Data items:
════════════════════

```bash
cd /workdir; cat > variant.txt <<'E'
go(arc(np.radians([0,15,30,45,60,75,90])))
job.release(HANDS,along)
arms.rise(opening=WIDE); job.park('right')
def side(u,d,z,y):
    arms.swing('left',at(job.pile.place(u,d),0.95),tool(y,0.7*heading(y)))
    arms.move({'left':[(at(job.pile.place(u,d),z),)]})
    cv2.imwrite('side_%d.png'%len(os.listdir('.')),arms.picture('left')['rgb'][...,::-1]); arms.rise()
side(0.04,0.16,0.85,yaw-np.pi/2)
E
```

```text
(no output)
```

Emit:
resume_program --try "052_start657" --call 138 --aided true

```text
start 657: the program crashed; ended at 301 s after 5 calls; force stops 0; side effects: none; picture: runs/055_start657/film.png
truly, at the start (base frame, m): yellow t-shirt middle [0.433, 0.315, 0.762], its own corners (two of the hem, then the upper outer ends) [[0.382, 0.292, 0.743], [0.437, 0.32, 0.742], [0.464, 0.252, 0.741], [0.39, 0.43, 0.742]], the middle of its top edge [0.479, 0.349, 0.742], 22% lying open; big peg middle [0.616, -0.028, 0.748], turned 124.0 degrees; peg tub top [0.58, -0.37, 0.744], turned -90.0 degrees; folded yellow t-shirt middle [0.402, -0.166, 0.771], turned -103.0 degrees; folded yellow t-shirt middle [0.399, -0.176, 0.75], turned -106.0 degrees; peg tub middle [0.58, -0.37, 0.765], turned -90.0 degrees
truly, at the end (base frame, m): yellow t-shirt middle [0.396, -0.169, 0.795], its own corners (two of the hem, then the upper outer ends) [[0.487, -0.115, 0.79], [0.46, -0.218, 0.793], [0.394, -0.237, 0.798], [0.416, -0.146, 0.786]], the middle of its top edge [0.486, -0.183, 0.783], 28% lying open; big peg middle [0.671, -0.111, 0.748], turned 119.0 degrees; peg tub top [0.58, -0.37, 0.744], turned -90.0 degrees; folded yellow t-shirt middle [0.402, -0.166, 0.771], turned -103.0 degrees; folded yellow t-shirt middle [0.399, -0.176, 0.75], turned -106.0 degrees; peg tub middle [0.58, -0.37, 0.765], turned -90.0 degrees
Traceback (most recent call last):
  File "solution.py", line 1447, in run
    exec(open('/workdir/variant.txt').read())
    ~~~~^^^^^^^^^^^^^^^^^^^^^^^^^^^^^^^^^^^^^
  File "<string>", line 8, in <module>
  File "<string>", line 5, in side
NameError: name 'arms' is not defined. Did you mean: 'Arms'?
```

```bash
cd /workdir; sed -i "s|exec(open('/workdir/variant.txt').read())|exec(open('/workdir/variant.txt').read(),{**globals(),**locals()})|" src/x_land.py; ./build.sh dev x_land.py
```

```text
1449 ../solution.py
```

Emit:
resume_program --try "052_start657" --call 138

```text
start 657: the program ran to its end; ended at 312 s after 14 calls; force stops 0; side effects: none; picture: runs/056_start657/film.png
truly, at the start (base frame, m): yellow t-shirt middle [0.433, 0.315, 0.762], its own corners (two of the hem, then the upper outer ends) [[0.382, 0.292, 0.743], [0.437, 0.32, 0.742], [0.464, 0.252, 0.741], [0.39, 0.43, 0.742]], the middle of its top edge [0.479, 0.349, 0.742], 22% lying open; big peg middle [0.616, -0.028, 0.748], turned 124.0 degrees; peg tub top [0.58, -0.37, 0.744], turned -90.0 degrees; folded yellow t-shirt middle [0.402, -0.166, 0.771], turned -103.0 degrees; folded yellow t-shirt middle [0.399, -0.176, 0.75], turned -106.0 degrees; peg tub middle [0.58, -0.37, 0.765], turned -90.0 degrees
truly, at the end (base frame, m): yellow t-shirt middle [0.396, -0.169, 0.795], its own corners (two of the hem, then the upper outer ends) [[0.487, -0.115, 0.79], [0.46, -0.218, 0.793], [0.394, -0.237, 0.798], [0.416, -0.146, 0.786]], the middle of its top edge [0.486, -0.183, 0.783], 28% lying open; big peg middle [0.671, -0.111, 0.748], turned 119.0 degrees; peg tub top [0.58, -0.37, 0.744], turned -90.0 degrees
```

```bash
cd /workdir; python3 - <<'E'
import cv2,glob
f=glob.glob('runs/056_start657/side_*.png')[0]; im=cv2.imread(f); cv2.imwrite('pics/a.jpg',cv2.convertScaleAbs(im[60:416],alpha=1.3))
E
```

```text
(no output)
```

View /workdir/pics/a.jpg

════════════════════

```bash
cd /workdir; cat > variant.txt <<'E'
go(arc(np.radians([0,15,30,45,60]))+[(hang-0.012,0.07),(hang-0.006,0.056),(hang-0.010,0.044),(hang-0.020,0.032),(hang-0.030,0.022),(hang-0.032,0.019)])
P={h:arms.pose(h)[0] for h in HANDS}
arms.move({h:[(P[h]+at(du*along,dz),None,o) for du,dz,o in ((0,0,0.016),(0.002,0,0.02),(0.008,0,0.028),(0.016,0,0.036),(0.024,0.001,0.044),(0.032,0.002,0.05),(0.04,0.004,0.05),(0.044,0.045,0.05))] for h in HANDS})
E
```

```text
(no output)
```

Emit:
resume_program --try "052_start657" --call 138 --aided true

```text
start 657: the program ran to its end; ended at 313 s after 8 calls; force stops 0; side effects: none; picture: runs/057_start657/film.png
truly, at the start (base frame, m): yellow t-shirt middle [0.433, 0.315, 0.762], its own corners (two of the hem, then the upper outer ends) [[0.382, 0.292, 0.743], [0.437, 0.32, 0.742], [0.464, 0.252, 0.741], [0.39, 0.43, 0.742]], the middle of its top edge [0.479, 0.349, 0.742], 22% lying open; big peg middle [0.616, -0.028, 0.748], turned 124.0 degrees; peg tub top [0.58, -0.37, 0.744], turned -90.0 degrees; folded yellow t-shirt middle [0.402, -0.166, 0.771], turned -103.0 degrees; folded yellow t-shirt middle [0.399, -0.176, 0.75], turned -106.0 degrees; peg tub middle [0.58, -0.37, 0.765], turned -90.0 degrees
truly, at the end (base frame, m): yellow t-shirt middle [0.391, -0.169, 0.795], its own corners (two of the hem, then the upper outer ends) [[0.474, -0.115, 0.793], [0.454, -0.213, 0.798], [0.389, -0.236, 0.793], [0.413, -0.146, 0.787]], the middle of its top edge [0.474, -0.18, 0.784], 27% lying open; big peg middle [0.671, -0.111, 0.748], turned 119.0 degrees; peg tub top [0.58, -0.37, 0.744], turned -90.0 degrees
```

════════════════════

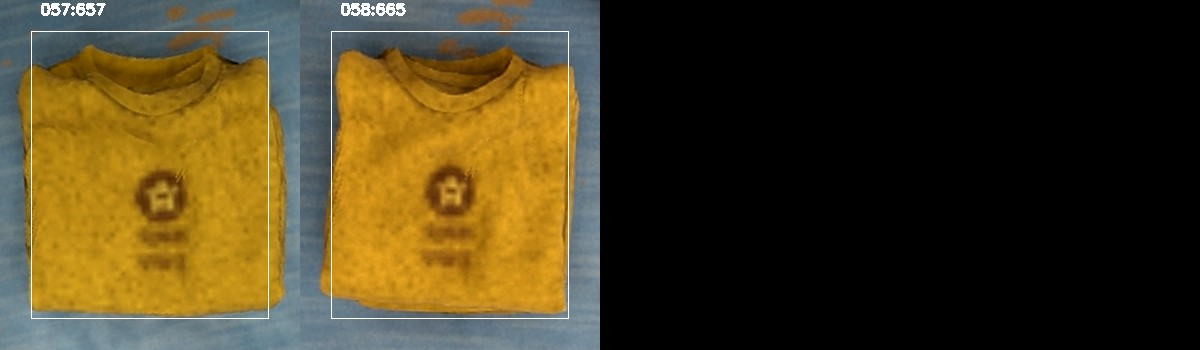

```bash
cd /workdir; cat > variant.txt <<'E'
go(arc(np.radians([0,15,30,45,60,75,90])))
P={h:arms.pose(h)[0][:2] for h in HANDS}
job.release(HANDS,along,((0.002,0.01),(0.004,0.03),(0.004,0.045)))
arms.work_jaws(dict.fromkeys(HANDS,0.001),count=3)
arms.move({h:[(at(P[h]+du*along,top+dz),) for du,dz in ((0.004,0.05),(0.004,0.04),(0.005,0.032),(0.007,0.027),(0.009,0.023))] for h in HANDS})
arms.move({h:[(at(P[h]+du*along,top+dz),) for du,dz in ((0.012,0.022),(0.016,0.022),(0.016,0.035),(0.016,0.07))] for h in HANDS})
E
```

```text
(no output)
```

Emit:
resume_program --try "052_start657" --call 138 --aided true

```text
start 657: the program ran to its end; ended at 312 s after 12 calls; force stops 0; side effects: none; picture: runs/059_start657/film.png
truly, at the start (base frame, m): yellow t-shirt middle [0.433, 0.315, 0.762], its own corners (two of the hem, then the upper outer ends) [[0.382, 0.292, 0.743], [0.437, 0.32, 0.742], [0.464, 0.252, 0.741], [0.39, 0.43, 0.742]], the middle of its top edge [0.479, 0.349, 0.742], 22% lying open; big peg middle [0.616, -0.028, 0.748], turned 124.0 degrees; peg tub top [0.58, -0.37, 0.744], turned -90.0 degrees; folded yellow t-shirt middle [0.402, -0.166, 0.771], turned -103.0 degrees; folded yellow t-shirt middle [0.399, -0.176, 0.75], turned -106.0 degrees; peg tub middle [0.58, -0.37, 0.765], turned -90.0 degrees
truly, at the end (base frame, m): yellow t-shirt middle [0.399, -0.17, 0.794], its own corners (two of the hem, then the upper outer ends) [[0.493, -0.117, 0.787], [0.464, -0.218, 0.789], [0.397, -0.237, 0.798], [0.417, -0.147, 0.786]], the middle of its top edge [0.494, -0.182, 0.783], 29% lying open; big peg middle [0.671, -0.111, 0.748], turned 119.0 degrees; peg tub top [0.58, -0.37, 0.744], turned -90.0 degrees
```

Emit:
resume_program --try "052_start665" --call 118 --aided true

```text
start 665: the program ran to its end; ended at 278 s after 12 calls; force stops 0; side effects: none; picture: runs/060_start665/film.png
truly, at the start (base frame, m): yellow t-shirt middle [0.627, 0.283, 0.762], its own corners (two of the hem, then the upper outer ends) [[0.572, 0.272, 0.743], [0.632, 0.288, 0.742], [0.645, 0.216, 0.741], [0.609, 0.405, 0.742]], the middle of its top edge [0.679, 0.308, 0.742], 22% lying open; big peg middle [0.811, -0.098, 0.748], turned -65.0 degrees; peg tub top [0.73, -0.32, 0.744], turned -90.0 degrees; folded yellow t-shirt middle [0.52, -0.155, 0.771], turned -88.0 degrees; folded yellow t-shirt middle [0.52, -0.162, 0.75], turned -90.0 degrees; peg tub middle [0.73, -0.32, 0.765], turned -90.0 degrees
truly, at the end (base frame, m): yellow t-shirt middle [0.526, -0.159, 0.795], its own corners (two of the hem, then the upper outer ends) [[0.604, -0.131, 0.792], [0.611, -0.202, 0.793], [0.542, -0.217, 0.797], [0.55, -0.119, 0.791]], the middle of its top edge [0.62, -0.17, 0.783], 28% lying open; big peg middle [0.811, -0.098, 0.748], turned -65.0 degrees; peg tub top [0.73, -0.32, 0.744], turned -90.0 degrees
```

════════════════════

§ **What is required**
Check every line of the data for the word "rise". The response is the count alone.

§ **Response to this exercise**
2